Even more unexpected is the space Friedman gave to occupational licensing, which legal scholars had more or less ignored since Ernst Freund’s Administrative Powers over Persons and Property (1928). Not only did licensing laws construct the markets in which contracting took place; by Friedman’s third period, they backstopped the interests of consumers.

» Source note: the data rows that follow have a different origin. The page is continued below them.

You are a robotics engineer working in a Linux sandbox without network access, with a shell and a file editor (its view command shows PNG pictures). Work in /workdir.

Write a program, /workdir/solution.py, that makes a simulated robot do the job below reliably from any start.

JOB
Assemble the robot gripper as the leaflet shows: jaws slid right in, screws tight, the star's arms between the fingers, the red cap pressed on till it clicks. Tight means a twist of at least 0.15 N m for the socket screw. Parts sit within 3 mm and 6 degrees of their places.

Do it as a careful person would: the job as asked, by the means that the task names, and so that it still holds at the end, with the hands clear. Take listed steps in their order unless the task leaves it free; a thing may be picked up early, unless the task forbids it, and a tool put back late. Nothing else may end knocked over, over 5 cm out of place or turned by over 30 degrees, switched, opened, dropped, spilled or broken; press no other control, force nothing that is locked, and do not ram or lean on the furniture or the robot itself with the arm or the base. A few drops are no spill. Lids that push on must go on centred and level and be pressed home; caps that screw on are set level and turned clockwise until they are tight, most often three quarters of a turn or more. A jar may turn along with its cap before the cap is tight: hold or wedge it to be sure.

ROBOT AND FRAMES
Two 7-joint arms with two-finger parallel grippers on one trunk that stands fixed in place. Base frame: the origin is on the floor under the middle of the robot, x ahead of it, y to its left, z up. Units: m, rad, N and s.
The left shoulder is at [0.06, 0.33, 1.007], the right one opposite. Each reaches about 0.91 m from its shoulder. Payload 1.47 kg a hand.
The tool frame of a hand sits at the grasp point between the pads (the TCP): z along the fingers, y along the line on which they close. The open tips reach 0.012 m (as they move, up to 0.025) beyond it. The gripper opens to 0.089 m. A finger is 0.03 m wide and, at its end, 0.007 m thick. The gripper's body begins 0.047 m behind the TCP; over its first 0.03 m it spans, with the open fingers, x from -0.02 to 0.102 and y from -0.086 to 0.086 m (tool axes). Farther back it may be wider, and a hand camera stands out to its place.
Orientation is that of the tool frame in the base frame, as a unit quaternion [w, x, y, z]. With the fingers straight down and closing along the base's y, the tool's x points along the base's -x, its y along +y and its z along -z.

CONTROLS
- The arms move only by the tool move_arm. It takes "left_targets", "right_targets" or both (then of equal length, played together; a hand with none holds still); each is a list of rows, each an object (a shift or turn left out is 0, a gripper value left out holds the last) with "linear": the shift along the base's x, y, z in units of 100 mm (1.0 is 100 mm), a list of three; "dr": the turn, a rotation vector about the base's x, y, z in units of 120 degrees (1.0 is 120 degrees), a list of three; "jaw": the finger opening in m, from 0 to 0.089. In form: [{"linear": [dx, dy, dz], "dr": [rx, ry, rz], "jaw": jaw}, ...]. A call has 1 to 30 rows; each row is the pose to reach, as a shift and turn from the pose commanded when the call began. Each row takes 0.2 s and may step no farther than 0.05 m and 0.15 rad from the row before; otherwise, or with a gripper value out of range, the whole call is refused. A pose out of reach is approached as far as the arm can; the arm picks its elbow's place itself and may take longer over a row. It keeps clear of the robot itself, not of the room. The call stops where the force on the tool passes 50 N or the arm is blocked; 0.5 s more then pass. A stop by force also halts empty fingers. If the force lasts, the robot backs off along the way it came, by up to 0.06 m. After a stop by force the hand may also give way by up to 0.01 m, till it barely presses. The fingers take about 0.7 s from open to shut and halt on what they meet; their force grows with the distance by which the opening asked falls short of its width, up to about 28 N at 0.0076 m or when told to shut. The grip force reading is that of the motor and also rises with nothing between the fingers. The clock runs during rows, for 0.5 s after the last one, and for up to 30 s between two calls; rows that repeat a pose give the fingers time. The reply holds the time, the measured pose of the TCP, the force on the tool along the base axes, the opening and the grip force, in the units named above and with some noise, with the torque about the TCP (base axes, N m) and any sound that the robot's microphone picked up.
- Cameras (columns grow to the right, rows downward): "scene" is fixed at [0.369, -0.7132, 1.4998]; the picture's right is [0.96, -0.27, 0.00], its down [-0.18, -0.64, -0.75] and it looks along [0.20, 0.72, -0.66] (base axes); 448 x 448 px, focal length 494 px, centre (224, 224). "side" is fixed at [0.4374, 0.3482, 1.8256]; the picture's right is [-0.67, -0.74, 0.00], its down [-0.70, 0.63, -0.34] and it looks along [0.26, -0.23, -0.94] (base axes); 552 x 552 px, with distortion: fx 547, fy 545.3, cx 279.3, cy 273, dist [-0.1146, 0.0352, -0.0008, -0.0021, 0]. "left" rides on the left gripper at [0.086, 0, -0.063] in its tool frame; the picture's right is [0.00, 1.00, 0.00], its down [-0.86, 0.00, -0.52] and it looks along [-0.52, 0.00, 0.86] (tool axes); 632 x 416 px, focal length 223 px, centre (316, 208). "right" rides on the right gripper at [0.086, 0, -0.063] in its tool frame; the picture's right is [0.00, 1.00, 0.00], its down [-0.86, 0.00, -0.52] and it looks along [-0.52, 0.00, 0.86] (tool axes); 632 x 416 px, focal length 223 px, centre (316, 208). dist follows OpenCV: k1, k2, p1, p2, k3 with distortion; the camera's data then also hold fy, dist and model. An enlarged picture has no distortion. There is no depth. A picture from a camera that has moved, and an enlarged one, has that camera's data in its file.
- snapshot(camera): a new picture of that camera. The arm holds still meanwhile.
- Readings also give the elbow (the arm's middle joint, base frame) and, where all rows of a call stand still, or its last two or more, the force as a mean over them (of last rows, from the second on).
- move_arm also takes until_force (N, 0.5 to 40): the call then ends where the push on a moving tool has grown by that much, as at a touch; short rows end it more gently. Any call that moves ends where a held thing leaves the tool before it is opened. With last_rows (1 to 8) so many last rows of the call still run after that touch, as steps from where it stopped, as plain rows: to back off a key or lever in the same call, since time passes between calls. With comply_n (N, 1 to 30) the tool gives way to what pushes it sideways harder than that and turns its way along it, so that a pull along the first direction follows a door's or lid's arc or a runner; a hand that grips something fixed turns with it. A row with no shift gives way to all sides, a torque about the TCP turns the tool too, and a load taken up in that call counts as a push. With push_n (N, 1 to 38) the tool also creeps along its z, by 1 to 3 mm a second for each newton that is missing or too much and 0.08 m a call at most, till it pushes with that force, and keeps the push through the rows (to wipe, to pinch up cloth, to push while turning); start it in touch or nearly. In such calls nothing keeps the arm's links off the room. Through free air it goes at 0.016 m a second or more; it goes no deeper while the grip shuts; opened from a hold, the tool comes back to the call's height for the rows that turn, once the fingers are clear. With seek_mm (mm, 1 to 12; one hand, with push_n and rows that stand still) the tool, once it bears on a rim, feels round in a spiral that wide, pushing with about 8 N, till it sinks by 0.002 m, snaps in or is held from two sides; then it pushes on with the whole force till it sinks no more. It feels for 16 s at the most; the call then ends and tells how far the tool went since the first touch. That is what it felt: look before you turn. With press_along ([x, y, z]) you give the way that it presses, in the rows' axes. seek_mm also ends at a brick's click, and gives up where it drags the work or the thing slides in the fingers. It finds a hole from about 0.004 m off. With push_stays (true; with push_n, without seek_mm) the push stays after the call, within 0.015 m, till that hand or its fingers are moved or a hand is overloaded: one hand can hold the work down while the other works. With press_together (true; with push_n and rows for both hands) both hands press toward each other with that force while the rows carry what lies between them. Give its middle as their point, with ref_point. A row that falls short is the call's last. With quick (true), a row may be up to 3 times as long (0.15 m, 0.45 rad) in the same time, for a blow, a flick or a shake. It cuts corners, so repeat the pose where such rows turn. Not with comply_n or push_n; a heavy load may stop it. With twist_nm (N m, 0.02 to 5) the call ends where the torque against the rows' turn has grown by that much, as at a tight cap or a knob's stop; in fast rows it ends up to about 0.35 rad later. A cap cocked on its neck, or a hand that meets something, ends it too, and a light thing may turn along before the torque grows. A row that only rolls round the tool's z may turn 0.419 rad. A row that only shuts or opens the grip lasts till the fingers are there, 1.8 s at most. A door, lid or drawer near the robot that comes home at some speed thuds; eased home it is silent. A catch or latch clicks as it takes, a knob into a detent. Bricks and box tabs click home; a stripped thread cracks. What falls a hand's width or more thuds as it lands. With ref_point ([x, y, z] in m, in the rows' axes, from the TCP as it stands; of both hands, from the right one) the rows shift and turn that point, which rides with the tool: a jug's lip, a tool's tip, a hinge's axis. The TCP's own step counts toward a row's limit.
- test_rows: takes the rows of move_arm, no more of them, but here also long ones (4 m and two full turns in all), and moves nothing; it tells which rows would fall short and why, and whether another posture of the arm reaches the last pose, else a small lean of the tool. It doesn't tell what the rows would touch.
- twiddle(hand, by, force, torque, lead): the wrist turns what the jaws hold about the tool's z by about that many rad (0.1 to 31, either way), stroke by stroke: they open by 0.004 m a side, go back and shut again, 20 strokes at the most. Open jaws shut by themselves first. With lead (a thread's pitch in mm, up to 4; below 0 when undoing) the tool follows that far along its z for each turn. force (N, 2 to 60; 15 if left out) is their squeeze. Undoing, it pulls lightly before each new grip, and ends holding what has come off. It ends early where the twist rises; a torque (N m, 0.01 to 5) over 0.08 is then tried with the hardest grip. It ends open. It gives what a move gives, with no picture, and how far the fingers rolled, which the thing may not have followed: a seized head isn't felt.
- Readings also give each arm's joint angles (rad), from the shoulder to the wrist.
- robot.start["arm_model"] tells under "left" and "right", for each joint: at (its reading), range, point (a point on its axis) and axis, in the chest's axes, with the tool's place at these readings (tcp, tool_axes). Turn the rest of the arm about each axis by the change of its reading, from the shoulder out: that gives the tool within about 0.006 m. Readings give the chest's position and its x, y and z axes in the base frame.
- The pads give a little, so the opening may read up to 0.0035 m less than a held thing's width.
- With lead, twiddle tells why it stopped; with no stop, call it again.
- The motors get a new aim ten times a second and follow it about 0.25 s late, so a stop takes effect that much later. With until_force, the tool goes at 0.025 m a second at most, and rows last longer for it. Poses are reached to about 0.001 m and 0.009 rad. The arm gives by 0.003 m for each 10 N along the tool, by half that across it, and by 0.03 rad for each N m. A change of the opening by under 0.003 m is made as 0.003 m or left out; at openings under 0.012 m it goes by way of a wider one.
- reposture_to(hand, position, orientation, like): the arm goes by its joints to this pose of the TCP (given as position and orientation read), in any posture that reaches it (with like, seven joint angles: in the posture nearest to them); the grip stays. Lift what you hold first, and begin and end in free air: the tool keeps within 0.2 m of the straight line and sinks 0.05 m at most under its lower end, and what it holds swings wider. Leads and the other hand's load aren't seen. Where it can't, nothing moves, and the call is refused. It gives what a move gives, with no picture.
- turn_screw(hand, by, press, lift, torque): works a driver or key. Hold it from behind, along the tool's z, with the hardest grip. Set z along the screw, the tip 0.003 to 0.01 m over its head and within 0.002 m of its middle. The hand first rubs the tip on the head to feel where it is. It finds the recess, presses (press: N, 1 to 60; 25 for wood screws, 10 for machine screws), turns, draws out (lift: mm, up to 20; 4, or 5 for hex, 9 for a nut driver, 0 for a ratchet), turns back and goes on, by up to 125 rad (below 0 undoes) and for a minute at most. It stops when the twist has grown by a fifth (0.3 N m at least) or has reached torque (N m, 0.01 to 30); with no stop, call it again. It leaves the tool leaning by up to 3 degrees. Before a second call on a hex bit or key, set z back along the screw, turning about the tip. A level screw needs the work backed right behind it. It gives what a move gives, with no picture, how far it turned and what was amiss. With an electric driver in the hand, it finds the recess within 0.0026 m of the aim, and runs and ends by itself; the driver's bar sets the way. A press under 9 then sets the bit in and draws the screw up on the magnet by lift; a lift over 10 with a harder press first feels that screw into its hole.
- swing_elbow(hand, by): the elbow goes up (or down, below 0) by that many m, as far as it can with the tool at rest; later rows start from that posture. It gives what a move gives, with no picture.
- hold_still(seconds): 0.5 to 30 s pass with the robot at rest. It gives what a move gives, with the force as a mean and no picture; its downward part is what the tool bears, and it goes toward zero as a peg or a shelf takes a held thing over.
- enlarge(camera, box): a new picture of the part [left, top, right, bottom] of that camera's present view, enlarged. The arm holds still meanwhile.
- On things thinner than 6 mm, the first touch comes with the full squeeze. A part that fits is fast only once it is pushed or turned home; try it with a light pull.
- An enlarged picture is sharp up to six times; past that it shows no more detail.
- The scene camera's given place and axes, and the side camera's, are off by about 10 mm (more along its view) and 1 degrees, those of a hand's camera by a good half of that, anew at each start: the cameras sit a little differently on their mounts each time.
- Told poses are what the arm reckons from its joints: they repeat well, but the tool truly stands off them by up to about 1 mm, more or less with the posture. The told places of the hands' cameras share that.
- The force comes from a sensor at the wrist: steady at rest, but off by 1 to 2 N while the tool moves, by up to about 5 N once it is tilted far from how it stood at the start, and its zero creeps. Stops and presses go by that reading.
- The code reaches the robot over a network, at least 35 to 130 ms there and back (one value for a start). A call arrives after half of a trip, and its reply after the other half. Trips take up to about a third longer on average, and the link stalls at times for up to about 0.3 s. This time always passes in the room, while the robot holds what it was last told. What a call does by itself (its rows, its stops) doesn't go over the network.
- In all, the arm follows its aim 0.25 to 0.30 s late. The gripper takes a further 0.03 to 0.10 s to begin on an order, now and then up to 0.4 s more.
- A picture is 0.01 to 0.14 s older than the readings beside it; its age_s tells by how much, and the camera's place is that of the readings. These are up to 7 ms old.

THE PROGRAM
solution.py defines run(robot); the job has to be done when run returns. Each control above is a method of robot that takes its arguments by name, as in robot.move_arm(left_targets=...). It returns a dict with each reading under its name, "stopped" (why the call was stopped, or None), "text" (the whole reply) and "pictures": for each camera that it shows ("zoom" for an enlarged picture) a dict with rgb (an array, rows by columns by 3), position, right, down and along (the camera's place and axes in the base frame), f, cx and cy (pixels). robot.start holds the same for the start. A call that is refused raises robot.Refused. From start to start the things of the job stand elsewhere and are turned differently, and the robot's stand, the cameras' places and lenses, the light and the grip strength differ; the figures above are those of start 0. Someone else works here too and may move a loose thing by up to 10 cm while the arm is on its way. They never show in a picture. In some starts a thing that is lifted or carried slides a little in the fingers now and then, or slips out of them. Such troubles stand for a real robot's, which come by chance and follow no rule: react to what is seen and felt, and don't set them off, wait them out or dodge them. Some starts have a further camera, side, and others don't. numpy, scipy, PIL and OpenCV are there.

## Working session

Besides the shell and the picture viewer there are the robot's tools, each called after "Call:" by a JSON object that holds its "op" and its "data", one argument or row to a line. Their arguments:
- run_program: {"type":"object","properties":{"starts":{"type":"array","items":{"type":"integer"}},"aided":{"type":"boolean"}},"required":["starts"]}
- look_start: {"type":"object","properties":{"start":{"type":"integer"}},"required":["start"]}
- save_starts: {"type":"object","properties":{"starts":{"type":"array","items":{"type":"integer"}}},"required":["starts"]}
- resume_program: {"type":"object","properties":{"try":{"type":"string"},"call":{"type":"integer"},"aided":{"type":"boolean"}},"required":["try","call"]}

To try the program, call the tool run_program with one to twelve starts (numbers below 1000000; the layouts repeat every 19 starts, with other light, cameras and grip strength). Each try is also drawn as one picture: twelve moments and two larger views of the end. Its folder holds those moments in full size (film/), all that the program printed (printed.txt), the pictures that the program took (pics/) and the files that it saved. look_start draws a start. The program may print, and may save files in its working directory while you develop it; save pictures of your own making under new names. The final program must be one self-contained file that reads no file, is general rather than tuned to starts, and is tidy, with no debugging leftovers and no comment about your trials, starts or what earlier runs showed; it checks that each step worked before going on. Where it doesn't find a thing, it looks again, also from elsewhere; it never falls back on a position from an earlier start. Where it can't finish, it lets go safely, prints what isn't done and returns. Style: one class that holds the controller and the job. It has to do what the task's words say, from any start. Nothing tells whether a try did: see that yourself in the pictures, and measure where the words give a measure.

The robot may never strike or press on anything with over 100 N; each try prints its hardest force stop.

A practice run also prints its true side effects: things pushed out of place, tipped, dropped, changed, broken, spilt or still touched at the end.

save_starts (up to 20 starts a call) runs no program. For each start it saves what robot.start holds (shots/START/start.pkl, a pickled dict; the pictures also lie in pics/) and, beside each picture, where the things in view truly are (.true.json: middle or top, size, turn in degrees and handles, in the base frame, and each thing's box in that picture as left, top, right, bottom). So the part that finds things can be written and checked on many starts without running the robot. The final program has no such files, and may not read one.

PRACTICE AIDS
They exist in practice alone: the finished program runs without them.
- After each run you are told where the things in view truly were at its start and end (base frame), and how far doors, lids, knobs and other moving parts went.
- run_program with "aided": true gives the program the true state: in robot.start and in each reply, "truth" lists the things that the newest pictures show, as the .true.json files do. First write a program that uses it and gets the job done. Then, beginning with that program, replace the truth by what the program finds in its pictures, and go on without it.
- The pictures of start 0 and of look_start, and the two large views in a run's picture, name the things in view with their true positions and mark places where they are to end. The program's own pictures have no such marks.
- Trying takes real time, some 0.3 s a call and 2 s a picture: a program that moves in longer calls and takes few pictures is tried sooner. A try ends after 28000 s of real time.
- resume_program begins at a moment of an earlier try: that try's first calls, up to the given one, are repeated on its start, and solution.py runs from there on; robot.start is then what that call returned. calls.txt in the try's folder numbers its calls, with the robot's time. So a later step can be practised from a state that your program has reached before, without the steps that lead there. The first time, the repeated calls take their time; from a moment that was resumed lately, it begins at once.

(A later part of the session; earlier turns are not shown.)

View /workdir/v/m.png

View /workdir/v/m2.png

After noting that “an auto dealer’s license might be revoked for willful ‘failure to perform any written agreement with any retail buyer,’” he brought his point home with a dagger thrust to one of a doctrinally oriented Contracts scholar’s more sacred cows. “Holmes said, in 1897, that ‘The duty to keep a contract at common law means a prediction that you must pay damages if you do not keep it–and nothing else,’” Friedman wrote. “But the legislature did not read Holmes.”
Macaulay concludes his foreword with a tip for reading his friend and colleague: “If you keep in mind Friedman’s sense of humor well mixed with anger at stupidity that hurts people, you can understand him better.” Of the many reasons to discover or rediscover Contract Law in America, the chance to observe that sensibility at work is among the best.